Я выпрямила ноги перед собой и отряхнула невидимые пылинки с юбки. Затем медленно и неуверенно опустилась сначала на один локоть, потом на другой, пока, наконец, не оказалась на полу рядом с Никитой. Теперь между нашими лицами было не больше десяти сантиметров, и я могла видеть, как дрожат его ресницы на выдохе.
Никита приподнял голову и предложил мне свою толстовку, но я отказалась.
— Не знаю даже, что именно у тебя можно еще спросить. В смысле, ты, Маргарита Девятова, как закрытая книга для всех, включая меня. Дай—ка подумать … — Никита почесал подбородок. — Ты уже решила, на кого будешь поступать?
Мне не требовалось времени для раздумий.
— На ветеринара, — я проследила взглядом за скоплением звезд в правом углу на потолке.
— Почему не на врача?
— Животных мне жалко больше, чем людей.
— Аргументный аргумент.
Я повернула голову в сторону Никиты. На его губах играла ухмылка.
— А ты решил?
— Это твой вопрос?
Я ответила, что да.
— Не знаю. Последние полгода я часто задавался этим вопросом. Не могу с уверенностью сказать, чего именно я хочу от жизни. По крайней мере, в плане работы.
— Возьми то, что умеешь делать лучше всего, и преврати это в дело всей своей жизни. Или возьми то, что любишь делать — рецепт тот же.
Никита повернул голову на меня и улыбнулся новой, совсем другой улыбкой — она начиналась со света в его глазах и медленно переходила в губы, растягивая их так, что левый уголок указывал вниз, а правый вверх.
— Ты можешь заняться программированием. Или информационными технологиями. Хотя, я бы на твоем месте с таким талантом к художественному освещению пошла бы в киноиндустрию. Там тебя с руками и ногами расхватают.

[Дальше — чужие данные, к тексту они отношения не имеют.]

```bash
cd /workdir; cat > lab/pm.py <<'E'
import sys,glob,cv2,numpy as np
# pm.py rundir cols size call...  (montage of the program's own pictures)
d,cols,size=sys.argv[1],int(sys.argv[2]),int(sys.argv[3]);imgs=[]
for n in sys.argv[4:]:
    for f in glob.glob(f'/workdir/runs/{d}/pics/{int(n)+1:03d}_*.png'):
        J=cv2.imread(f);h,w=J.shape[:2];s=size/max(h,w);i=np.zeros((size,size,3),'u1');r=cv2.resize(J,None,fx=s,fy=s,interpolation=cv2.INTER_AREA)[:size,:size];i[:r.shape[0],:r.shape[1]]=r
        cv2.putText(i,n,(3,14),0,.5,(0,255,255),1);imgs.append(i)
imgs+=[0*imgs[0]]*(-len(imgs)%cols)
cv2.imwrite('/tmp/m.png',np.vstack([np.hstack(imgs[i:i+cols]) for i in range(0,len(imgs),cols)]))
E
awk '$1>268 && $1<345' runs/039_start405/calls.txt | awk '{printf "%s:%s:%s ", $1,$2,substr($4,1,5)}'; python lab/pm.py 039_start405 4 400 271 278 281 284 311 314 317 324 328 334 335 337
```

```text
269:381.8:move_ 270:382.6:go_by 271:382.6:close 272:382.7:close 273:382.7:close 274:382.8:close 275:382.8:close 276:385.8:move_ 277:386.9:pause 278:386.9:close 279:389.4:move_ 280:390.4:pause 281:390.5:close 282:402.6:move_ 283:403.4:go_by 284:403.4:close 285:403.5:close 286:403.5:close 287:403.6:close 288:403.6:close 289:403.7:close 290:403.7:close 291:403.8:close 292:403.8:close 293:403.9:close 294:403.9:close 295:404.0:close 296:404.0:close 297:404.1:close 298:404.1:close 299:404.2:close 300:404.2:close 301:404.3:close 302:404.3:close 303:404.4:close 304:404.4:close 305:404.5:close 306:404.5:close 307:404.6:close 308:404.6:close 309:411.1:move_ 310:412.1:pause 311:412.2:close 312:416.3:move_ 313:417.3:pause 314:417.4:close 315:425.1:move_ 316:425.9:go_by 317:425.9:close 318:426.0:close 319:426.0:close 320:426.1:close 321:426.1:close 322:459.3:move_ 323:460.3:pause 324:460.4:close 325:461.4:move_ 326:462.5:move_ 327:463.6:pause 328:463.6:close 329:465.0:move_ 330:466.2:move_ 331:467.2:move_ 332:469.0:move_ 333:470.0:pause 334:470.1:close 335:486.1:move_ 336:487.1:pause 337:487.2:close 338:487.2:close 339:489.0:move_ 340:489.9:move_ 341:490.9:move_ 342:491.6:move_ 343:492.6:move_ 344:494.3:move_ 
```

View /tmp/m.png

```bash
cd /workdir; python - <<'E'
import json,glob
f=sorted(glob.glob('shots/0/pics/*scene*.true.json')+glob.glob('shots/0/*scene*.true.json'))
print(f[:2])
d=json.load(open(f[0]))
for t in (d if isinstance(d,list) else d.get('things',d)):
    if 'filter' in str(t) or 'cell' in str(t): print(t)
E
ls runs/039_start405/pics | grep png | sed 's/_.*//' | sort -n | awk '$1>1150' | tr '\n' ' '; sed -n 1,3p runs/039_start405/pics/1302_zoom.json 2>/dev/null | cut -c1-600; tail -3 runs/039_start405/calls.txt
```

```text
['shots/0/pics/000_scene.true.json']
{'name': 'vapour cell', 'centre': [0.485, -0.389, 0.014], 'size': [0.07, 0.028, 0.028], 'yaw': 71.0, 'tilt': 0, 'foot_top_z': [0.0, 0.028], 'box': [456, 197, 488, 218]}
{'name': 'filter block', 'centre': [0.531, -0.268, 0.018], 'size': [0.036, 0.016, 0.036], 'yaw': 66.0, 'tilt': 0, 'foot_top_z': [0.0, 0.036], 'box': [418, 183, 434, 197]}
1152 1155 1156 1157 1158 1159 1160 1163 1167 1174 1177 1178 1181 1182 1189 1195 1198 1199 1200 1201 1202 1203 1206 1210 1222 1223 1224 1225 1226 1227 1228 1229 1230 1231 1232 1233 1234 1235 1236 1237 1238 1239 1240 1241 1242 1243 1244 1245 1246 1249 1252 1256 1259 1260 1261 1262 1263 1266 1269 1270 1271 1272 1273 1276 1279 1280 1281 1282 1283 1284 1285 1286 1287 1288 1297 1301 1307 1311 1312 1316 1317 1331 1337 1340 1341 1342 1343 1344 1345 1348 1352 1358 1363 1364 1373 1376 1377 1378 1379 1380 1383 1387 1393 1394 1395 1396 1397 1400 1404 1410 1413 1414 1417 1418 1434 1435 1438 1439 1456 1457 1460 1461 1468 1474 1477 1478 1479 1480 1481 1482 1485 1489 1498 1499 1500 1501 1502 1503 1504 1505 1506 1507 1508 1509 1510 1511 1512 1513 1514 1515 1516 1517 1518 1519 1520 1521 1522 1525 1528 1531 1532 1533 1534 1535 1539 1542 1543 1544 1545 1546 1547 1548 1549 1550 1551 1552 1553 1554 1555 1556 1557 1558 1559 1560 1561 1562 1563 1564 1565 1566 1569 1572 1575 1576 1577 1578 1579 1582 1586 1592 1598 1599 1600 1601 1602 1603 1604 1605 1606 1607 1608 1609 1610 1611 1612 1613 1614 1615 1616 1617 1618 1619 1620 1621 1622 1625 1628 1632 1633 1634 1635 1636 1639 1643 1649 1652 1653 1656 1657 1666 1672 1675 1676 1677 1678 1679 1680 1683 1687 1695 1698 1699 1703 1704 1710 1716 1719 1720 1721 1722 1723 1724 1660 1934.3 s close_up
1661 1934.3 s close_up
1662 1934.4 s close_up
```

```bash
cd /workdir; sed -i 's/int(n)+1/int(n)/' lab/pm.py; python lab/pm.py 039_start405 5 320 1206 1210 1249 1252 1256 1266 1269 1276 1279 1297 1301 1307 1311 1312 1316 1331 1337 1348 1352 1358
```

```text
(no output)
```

— Спасибо, — Никита понизил голос.
Я улыбнулась ему в ответ.
— Ладно, теперь снова я, — Никита сложил руки на животе и принялся выстукивать пальцами какую—то мелодию. — Ты … Ты когда—нибудь …
Никита запинался, словно слова давались ему с трудом.
— Не, дурацкий вопрос, — наконец, произнес он. — Сейчас придумаю что—нибудь получше.